Zelfs de wijze handelt volgens zijn eigen natuur, want iedereen volgt de natuur die hij van de drie hoedanigheden gekregen heeft — wat baat onderdrukking?

Tenzij iemand zich op het transcendentale niveau van Kṛṣṇa-bewustzijn bevindt, kan hij niet vrij raken van de invloed van de hoedanigheden van de materiële natuur, zoals de Heer in het zevende hoofdstuk (7.14) bevestigt. Zelfs voor een persoon die materieel gezien het geleerdst is, is het daarom onmogelijk om eenvoudigweg door theoretische kennis of door de ziel van het lichaam te onderscheiden uit de verstrikking van māyā te komen. Er bestaan zoveel zogenaamde spiritualisten die net doen alsof ze ver gevorderd zijn in de spirituele wetenschap, maar die ondertussen vanbinnen of binnenskamers volledig beïnvloed worden door bepaalde hoedanigheden van de materiële natuur die ze niet kunnen overwinnen.
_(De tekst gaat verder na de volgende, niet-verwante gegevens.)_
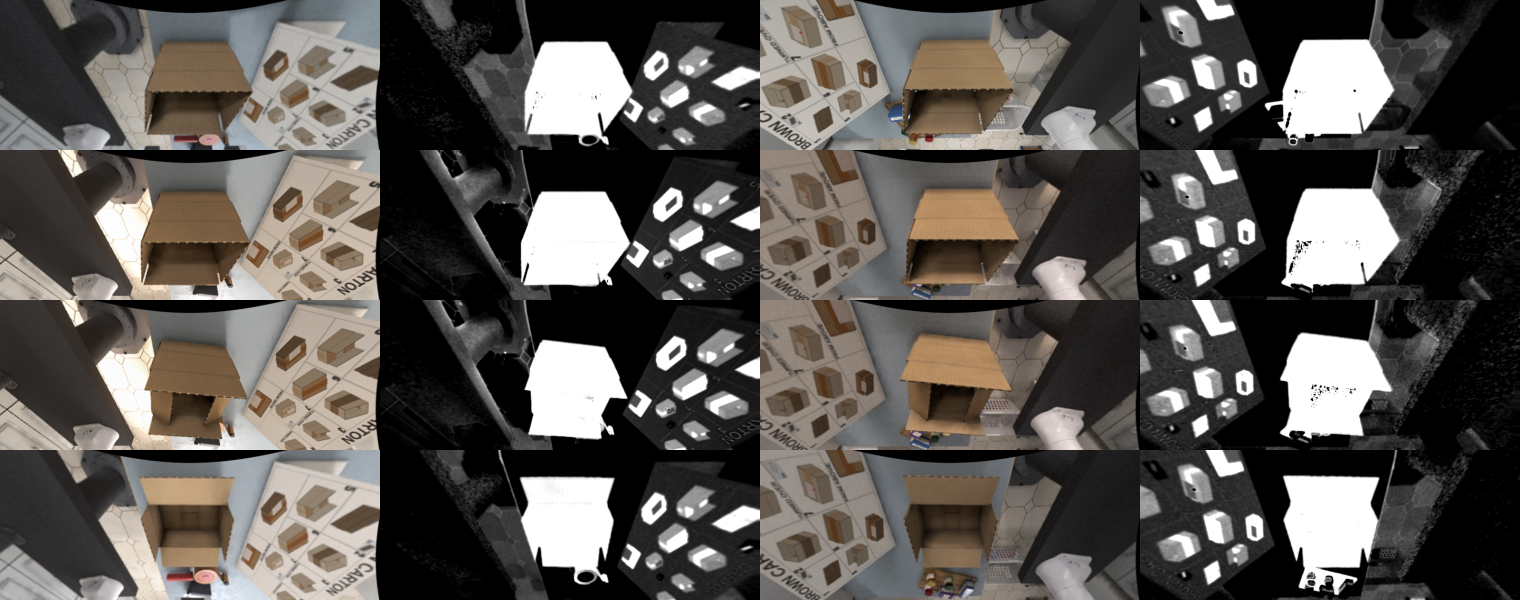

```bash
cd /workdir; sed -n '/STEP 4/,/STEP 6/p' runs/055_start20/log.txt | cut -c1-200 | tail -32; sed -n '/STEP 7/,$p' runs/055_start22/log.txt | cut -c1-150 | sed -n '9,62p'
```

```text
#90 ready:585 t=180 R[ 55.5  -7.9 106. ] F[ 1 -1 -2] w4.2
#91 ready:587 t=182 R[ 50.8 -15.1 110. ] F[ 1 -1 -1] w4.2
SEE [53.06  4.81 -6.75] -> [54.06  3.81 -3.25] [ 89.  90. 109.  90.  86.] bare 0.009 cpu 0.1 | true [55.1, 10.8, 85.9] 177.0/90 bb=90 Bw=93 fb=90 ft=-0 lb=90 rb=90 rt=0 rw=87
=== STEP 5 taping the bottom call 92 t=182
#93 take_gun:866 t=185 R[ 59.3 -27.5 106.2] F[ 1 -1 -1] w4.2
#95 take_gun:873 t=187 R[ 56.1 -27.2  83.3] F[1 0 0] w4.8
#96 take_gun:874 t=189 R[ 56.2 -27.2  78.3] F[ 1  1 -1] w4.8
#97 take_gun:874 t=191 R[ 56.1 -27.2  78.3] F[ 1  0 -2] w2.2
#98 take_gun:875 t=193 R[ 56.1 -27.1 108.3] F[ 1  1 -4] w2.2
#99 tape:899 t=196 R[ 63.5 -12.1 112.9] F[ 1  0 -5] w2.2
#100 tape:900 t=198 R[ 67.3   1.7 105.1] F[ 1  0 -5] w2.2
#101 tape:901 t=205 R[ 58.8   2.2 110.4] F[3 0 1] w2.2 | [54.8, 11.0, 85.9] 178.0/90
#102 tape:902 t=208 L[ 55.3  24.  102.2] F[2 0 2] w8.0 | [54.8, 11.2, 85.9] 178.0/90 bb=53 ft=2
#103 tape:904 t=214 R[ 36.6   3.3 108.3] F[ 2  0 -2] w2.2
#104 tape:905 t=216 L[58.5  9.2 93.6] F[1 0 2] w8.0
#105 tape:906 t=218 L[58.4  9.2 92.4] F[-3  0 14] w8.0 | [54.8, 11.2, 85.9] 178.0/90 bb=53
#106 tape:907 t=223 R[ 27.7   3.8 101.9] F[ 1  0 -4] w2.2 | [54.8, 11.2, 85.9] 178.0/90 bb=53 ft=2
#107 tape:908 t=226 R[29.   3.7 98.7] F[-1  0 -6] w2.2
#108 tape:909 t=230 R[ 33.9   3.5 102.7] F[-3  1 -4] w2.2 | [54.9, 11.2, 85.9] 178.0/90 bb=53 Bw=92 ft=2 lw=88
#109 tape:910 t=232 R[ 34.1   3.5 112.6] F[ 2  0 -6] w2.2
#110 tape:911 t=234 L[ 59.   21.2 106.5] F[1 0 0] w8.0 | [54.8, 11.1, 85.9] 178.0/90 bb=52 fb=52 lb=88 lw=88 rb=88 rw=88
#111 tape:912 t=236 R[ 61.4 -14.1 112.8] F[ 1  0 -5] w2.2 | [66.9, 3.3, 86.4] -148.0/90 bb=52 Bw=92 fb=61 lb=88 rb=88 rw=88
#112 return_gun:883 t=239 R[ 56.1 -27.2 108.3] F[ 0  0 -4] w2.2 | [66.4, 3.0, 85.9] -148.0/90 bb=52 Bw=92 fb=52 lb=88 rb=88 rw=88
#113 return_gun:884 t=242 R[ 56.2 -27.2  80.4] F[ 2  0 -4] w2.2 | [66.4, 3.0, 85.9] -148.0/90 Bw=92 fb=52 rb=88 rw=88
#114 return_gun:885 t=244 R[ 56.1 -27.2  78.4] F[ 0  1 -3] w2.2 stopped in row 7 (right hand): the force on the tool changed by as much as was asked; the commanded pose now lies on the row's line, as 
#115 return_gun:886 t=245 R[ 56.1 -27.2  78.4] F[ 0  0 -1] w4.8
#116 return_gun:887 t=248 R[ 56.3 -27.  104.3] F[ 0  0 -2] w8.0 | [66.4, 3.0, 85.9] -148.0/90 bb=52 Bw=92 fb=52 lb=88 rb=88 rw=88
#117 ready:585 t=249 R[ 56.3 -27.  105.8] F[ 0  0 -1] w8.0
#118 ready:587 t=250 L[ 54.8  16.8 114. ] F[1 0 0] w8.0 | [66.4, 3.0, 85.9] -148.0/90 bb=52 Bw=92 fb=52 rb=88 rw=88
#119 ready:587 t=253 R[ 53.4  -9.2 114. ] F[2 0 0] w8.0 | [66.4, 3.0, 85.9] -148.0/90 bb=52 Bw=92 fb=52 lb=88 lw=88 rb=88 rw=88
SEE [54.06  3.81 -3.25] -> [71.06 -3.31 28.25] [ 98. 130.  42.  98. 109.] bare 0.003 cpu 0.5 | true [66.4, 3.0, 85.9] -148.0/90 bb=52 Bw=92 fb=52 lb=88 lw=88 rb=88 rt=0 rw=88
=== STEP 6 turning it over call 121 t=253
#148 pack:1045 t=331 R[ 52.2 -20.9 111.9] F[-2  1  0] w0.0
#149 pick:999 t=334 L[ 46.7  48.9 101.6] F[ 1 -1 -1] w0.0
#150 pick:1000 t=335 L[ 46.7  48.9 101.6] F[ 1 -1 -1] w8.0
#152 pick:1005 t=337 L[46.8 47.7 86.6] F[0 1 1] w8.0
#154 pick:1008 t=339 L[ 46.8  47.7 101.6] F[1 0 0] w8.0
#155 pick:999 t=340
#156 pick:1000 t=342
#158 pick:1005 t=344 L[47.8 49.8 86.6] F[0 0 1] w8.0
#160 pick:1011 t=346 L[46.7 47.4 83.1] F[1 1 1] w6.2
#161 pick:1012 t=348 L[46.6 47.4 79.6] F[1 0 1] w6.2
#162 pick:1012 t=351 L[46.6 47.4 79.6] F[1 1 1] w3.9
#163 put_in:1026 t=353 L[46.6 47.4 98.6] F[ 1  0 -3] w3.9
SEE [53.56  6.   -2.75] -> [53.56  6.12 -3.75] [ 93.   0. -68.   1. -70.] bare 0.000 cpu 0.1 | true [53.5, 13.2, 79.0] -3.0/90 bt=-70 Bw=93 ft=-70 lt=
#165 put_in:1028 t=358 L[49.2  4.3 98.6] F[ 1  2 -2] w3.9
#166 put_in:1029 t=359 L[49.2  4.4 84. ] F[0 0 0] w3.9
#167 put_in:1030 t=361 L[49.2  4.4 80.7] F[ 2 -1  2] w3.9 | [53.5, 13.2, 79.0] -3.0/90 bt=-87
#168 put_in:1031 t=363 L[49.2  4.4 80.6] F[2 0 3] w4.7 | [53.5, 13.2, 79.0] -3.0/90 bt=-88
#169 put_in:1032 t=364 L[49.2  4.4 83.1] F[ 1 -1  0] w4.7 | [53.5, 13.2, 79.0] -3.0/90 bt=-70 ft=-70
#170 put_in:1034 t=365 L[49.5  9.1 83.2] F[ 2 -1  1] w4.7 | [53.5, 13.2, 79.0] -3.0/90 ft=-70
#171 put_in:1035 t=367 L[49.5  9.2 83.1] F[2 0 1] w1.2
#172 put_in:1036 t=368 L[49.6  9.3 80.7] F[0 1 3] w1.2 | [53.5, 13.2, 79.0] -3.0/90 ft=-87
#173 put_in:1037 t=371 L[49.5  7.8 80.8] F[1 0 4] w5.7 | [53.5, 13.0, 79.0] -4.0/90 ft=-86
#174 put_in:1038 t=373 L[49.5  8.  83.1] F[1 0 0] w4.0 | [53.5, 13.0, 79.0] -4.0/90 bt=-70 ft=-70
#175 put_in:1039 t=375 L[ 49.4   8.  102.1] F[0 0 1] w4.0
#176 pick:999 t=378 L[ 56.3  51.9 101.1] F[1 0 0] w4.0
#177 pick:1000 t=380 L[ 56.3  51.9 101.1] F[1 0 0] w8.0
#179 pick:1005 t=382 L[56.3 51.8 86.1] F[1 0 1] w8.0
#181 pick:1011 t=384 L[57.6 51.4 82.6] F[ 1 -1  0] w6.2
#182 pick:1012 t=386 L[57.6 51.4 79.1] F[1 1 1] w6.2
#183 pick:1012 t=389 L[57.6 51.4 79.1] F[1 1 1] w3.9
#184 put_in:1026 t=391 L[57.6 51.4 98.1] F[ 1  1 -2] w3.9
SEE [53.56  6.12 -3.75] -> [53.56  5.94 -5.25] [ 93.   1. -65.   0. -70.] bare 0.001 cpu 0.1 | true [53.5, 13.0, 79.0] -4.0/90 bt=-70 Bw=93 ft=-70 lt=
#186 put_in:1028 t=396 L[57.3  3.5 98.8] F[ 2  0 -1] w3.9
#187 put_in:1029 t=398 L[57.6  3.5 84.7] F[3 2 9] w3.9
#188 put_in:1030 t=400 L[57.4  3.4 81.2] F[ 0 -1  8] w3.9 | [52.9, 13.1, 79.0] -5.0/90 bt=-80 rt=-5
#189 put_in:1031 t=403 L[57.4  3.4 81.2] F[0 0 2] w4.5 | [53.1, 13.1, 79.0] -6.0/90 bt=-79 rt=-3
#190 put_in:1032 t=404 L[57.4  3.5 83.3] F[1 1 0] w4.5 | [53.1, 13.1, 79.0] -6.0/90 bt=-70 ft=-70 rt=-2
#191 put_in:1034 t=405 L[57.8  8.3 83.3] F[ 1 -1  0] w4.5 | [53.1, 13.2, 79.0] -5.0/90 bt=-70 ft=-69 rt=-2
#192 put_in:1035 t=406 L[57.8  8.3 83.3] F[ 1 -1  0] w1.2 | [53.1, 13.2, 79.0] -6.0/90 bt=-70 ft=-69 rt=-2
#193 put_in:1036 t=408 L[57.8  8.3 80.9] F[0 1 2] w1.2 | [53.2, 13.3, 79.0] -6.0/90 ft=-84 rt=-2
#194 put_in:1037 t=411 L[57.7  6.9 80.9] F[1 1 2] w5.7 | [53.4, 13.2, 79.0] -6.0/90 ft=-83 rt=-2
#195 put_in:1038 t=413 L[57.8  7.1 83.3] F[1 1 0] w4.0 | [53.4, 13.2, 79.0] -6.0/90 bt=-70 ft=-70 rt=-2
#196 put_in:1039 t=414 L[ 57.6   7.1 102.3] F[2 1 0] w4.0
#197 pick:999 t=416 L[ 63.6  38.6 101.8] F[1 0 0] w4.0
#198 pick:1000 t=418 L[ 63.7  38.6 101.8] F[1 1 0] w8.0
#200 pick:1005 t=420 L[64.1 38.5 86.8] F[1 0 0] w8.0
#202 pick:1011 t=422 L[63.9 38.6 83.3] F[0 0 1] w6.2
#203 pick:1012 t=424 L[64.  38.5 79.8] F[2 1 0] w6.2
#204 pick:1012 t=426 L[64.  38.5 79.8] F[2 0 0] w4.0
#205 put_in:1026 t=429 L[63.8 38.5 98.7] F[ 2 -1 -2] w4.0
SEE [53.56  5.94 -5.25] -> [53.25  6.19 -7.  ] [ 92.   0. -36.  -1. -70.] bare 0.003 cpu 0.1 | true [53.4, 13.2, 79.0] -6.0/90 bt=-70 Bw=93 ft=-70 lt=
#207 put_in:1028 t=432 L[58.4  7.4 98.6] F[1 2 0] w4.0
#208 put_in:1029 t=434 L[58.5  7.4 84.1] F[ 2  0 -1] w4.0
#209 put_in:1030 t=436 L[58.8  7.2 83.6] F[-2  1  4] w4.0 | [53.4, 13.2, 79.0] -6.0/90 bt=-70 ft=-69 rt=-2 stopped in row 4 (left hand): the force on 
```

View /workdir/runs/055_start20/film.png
Iemand kan veel universitaire kennis hebben, maar door zijn langdurig contact met de materiële natuur is hij gebonden. Het Kṛṣṇa-bewustzijn helpt iemand uit die materiële verstrikking te komen, zelfs al is hij bezig met de voorgeschreven plichten van het materiële bestaan. Niemand moet daarom zijn plichten opgeven zonder volledig Kṛṣṇa-bewust te zijn. Niemand moet opeens zijn voorgeschreven plicht opgeven om kunstmatig een zogenaamde yogī of een transcendentalist te worden. Het is beter dat iemand in zijn eigen positie blijft en vandaar uit onder begeleiding van ervaren personen Kṛṣṇa-bewust probeert te worden. Op die manier kan men bevrijd raken uit de greep van Kṛṣṇa’s māyā.

« Previous Next »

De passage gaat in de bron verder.